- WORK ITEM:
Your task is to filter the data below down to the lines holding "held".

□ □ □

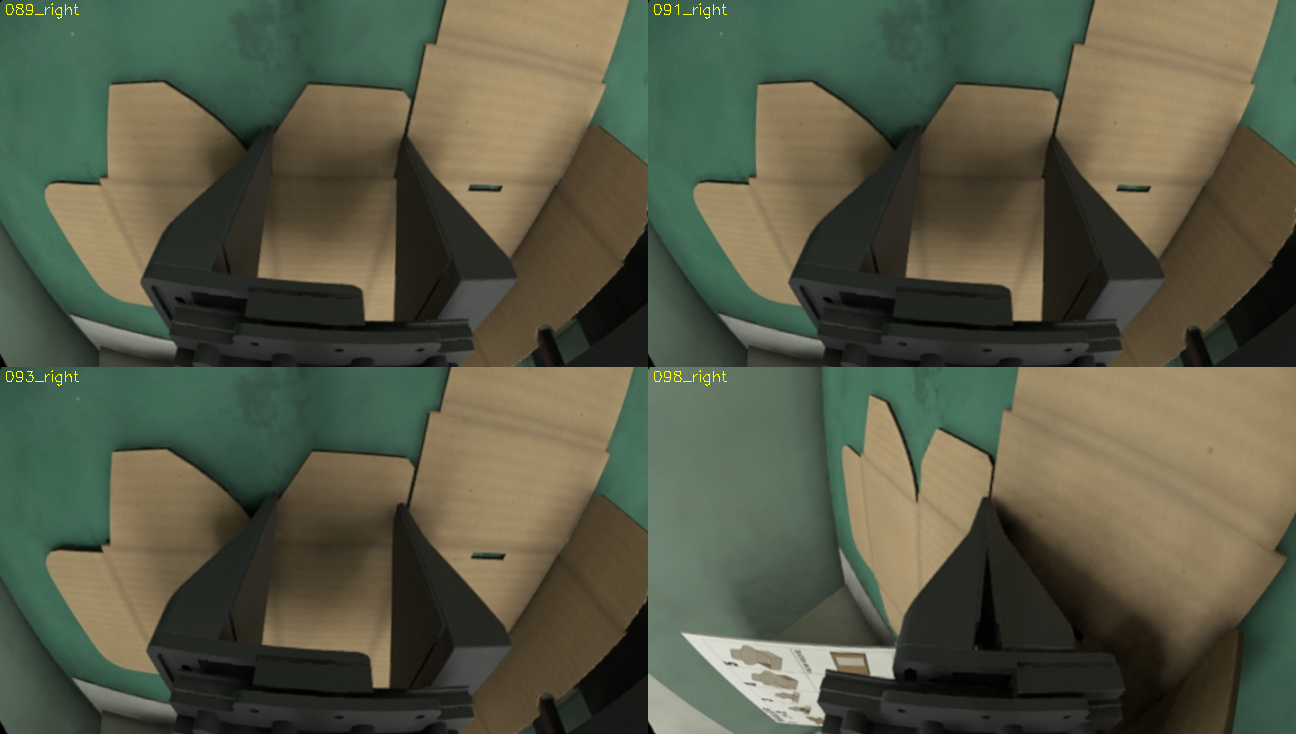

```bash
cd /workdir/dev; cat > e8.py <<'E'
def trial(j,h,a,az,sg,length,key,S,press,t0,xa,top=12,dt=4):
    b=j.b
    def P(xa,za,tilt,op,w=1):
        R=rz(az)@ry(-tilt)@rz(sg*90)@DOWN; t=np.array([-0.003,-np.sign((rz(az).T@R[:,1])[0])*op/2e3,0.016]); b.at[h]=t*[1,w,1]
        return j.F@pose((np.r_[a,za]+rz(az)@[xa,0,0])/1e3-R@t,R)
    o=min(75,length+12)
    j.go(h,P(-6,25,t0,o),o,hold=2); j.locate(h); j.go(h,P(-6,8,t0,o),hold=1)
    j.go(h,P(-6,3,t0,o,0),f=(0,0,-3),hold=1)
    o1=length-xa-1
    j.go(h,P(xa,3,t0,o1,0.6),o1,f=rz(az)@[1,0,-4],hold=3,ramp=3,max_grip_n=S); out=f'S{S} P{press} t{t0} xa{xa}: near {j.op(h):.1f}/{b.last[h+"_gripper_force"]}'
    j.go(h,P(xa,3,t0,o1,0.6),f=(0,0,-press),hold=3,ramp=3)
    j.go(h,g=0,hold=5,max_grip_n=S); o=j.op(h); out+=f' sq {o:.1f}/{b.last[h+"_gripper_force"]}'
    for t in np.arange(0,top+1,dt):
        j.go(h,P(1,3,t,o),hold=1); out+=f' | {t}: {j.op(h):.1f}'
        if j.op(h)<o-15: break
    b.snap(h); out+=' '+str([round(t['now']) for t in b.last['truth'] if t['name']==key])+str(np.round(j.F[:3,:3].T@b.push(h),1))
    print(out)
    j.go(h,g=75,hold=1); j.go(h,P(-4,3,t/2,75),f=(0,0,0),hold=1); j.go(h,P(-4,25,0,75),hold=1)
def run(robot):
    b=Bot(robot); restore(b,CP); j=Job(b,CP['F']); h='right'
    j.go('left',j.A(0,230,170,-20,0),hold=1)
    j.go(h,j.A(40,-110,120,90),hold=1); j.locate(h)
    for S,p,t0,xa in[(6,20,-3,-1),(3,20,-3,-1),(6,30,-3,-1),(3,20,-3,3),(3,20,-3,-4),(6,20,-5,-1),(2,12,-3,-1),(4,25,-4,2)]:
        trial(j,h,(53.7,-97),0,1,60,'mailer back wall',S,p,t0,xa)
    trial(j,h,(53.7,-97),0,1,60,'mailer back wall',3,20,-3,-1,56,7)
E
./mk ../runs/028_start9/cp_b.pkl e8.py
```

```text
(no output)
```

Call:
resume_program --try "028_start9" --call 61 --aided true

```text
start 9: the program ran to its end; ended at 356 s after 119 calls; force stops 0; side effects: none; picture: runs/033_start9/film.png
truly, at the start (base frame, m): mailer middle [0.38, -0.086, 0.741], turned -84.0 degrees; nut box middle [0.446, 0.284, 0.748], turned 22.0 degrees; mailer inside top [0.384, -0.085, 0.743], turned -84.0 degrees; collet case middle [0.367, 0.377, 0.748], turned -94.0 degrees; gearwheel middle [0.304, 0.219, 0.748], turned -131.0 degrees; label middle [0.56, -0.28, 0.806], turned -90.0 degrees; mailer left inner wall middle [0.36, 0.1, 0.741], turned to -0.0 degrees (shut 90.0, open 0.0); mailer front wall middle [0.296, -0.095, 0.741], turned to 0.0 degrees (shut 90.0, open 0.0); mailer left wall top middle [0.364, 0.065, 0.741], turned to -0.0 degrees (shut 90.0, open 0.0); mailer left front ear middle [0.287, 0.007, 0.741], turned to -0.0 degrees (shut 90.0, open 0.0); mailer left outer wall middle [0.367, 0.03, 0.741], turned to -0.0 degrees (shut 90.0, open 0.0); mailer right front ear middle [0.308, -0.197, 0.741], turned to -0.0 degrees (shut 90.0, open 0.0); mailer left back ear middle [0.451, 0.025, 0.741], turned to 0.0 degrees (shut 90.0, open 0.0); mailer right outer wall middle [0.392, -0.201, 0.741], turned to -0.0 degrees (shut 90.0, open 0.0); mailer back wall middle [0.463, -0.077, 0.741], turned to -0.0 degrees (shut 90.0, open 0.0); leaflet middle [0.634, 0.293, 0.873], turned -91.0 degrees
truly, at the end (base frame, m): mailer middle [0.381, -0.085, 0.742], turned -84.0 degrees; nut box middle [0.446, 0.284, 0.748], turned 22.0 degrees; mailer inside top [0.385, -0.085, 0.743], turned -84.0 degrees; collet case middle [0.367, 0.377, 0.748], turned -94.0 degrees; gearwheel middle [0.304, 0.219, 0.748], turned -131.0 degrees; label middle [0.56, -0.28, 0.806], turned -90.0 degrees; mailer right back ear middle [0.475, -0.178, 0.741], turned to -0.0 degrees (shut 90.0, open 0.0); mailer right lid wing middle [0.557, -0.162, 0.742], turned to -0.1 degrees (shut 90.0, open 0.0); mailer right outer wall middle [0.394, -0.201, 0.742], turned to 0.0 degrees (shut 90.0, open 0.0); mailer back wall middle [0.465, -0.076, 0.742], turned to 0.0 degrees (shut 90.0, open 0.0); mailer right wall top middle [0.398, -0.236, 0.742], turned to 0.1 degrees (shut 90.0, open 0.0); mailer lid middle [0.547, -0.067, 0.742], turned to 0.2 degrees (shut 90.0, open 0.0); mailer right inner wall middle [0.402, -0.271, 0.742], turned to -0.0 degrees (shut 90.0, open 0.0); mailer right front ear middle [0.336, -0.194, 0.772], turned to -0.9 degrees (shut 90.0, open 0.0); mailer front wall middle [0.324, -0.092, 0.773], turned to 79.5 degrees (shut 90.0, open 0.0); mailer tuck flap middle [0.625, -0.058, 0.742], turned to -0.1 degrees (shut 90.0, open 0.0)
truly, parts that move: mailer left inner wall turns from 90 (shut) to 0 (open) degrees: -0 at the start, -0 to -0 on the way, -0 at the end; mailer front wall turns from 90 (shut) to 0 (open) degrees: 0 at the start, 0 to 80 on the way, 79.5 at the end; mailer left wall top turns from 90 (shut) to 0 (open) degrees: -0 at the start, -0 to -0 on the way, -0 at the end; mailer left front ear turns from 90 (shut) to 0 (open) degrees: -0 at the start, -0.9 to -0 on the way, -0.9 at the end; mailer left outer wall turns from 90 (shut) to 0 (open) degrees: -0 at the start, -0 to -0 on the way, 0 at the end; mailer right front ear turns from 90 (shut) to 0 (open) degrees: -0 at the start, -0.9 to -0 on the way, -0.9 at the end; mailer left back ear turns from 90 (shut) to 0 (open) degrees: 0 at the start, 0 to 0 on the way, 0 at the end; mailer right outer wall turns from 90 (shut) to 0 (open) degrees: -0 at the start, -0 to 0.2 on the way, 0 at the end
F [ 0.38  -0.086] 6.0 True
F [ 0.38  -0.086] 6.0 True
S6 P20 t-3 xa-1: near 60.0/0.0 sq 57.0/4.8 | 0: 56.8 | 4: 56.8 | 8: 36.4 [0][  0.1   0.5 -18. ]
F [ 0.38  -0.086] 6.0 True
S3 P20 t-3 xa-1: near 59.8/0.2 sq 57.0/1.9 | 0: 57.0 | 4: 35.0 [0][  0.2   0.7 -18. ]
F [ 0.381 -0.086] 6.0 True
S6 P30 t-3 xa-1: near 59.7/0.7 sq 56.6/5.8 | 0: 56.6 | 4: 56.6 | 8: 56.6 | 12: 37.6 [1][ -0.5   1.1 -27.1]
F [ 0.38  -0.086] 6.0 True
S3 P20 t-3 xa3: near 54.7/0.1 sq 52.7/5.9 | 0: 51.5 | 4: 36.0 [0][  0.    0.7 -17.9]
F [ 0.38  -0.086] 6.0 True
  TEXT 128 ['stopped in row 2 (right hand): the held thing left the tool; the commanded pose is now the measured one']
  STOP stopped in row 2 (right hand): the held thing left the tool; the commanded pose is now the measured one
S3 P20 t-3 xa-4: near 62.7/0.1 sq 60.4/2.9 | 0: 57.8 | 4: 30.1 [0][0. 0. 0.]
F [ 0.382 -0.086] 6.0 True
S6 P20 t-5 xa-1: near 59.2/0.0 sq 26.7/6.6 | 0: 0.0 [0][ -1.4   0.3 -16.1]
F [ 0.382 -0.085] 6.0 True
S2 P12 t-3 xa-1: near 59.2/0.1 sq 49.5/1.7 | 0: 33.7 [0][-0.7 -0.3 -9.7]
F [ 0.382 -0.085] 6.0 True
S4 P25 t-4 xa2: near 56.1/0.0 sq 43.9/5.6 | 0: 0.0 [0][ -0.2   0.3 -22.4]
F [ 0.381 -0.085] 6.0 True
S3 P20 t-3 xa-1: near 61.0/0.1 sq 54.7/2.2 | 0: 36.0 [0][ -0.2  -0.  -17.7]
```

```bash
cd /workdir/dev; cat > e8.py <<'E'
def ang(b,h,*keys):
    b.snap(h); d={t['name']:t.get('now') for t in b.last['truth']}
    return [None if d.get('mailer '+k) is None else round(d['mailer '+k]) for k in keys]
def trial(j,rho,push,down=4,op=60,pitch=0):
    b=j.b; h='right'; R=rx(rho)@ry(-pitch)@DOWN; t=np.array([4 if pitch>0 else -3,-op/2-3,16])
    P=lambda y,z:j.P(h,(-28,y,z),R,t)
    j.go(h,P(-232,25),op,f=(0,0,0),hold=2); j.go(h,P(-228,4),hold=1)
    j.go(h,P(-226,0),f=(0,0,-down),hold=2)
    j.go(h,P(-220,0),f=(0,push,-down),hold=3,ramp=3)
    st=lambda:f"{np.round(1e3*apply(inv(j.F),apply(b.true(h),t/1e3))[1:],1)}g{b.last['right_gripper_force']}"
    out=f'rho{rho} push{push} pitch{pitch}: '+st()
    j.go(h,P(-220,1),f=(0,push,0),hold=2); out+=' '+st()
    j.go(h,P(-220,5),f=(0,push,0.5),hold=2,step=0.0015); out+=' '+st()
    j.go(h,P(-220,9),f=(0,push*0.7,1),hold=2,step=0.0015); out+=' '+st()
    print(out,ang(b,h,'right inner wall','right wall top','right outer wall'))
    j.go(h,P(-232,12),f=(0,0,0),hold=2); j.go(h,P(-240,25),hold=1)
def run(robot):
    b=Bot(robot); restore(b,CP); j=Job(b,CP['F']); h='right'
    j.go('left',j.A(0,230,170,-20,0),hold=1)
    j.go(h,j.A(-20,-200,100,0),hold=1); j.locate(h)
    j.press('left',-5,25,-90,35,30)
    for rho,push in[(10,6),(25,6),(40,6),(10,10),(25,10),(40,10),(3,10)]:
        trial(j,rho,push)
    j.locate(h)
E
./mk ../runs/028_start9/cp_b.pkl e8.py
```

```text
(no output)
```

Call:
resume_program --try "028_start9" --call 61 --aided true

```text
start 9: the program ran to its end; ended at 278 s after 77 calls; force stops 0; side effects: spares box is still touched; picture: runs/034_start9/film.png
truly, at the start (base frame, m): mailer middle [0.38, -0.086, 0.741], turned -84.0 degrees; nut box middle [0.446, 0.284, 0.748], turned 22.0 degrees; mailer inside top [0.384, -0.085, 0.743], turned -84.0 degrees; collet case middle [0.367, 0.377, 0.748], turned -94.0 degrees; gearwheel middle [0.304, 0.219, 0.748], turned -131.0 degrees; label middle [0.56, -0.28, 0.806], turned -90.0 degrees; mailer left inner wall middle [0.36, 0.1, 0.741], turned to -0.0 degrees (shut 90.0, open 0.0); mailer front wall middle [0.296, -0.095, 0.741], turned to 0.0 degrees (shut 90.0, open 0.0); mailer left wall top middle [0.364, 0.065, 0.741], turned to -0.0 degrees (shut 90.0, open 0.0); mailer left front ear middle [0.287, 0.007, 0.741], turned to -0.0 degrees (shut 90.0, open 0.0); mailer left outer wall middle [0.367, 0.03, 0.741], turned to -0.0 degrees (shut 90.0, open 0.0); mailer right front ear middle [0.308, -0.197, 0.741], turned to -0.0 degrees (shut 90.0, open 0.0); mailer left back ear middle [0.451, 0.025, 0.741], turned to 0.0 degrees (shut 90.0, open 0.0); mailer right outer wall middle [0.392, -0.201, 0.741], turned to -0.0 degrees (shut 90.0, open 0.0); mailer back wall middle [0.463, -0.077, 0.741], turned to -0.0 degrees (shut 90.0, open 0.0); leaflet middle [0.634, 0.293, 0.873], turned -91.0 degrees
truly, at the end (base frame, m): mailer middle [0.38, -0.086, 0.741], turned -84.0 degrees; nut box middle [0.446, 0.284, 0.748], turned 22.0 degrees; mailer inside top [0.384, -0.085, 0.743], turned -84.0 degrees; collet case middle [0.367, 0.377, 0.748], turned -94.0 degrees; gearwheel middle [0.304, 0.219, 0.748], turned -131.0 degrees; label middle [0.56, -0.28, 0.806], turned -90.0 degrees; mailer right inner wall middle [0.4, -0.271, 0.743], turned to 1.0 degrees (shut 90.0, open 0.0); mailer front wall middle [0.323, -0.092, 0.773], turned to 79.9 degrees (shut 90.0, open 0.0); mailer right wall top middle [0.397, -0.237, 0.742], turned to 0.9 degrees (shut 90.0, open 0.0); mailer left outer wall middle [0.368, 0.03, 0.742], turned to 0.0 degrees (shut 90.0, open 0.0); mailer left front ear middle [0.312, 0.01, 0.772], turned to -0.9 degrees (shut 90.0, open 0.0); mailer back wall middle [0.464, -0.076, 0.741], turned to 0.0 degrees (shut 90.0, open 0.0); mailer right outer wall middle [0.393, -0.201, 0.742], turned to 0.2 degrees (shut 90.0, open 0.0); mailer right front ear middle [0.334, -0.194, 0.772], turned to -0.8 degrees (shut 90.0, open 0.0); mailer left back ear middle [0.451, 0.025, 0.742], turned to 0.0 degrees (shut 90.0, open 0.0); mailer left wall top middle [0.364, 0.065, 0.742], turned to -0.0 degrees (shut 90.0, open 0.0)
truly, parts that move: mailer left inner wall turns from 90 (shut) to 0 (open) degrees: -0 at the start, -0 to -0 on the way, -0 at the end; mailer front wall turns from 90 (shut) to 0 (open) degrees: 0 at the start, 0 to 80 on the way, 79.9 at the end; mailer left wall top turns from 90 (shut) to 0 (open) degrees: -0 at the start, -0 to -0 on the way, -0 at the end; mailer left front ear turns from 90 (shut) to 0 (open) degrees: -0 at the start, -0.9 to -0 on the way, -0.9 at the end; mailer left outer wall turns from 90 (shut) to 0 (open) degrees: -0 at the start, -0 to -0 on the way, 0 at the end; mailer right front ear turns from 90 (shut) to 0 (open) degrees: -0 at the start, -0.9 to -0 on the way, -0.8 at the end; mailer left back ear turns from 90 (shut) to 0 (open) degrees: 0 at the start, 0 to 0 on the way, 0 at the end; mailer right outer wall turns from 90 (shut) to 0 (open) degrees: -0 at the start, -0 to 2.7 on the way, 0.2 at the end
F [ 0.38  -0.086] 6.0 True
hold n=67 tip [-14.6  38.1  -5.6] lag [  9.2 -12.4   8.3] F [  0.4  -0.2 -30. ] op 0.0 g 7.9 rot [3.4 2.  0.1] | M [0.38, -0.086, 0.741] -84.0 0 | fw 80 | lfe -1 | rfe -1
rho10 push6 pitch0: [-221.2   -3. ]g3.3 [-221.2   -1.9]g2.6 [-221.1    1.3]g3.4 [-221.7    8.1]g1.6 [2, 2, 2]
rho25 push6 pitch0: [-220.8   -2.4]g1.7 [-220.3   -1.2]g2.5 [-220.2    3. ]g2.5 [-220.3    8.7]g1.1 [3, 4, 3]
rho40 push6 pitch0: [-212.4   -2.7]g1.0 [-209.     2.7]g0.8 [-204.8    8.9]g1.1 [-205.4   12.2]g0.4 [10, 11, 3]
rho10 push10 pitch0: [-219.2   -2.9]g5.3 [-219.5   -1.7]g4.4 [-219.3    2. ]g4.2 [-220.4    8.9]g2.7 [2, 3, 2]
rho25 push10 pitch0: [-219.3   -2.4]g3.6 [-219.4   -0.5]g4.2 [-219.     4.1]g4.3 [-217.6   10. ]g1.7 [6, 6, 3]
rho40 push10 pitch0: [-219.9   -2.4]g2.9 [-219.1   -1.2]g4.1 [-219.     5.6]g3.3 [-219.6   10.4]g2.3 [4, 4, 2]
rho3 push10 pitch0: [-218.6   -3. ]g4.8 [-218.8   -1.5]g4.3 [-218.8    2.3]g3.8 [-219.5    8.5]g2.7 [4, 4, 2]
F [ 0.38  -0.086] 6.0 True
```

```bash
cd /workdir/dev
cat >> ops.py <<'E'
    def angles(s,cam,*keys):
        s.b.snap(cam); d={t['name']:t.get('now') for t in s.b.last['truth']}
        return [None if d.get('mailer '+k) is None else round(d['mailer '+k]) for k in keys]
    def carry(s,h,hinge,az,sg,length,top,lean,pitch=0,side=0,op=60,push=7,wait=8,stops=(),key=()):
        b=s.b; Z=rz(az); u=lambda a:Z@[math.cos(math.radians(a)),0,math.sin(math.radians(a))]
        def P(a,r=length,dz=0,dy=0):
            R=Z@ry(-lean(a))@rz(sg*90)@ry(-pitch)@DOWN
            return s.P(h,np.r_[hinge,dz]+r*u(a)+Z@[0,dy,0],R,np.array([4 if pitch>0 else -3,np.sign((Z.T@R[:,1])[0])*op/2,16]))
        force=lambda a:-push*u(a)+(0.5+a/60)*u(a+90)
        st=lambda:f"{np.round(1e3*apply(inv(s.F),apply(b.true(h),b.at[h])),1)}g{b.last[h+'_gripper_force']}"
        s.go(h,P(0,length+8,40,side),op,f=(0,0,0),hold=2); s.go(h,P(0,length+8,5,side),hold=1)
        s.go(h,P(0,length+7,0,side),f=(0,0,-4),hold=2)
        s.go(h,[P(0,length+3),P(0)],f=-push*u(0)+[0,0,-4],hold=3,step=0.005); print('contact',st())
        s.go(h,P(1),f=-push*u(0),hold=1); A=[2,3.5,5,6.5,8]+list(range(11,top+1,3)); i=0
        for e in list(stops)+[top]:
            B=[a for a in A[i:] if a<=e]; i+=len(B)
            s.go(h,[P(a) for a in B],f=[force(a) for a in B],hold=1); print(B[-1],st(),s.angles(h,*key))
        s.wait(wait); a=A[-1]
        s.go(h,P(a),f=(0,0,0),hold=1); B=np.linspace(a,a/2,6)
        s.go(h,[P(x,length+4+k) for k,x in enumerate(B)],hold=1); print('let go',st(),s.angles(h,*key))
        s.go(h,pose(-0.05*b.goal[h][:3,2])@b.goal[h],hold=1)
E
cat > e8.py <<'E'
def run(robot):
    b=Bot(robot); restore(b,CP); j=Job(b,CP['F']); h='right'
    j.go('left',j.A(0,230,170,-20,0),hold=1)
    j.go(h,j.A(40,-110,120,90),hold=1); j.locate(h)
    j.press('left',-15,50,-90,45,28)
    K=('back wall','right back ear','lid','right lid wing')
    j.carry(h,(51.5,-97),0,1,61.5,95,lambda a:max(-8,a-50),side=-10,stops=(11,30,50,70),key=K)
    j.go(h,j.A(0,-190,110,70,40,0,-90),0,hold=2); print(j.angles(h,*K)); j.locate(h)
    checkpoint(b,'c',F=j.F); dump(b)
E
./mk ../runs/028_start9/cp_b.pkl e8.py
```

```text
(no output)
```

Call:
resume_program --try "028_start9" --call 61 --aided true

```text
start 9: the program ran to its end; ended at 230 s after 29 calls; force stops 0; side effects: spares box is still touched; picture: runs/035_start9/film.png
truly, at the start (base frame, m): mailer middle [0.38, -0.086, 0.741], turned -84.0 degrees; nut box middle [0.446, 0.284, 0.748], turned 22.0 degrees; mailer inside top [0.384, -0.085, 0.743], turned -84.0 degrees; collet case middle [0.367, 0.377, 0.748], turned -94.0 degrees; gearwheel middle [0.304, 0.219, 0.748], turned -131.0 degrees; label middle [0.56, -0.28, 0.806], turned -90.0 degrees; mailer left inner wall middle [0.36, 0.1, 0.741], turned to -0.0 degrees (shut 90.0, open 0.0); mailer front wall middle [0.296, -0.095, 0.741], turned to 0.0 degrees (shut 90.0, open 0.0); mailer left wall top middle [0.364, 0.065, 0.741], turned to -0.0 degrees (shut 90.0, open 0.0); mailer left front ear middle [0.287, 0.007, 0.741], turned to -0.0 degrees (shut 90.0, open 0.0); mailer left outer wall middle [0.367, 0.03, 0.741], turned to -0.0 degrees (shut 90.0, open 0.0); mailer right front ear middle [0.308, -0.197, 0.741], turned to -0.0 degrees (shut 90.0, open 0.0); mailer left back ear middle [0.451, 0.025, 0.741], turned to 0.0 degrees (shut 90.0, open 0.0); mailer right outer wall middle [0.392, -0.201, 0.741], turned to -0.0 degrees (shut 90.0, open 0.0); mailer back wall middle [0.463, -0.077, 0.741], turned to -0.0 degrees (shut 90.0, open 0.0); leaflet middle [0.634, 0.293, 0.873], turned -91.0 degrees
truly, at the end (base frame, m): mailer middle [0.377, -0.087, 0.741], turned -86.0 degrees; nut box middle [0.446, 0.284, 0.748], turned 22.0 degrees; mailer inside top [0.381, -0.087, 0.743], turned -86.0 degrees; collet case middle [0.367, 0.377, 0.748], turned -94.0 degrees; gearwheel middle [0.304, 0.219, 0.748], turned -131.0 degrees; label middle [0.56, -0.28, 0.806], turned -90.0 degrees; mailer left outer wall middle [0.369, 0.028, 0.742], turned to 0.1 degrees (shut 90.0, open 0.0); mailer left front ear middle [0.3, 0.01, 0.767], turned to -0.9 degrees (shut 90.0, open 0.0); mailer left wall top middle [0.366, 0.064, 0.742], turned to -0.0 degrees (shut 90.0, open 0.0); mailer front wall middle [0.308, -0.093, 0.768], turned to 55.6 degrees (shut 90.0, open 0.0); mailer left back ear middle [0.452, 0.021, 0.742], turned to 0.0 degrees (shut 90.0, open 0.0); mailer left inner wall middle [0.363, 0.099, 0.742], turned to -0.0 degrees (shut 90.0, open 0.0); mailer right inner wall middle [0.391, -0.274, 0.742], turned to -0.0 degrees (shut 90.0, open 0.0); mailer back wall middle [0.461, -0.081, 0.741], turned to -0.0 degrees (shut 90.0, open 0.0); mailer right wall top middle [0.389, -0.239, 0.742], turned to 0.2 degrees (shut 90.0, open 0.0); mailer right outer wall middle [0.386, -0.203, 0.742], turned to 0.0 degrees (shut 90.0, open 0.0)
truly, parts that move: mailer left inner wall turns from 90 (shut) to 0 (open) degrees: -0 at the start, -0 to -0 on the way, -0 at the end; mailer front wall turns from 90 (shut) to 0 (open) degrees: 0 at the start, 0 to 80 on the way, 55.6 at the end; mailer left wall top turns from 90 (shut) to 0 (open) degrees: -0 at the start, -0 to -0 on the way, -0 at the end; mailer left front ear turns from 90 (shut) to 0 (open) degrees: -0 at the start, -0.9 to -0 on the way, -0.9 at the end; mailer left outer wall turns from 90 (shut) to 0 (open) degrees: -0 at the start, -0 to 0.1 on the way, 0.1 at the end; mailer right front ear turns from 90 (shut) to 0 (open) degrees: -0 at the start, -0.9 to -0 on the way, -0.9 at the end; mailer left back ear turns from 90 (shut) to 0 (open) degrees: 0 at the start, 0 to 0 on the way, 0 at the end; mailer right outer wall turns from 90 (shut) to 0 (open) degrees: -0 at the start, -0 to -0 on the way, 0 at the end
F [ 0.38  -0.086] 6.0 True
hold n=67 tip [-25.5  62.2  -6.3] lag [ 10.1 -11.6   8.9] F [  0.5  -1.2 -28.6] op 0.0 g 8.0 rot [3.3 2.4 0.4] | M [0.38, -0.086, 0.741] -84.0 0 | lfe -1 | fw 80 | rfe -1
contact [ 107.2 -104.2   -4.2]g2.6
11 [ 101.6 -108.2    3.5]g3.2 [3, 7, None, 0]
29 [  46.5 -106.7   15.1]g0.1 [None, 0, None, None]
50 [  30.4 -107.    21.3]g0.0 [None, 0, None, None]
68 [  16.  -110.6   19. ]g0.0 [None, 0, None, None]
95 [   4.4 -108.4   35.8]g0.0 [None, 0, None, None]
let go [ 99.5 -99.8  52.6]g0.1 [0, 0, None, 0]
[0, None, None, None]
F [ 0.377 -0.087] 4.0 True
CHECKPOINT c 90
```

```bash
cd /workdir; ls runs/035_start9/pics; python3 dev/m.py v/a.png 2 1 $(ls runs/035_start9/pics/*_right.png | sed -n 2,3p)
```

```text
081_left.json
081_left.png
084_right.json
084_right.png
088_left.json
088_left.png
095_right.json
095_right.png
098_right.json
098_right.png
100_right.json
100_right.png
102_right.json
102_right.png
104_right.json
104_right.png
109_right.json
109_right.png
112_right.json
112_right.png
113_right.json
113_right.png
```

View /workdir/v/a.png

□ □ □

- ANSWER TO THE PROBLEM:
  TEXT 128 ['stopped in row 2 (right hand): the held thing left the tool; the commanded pose is now the measured one']
  STOP stopped in row 2 (right hand): the held thing left the tool; the commanded pose is now the measured one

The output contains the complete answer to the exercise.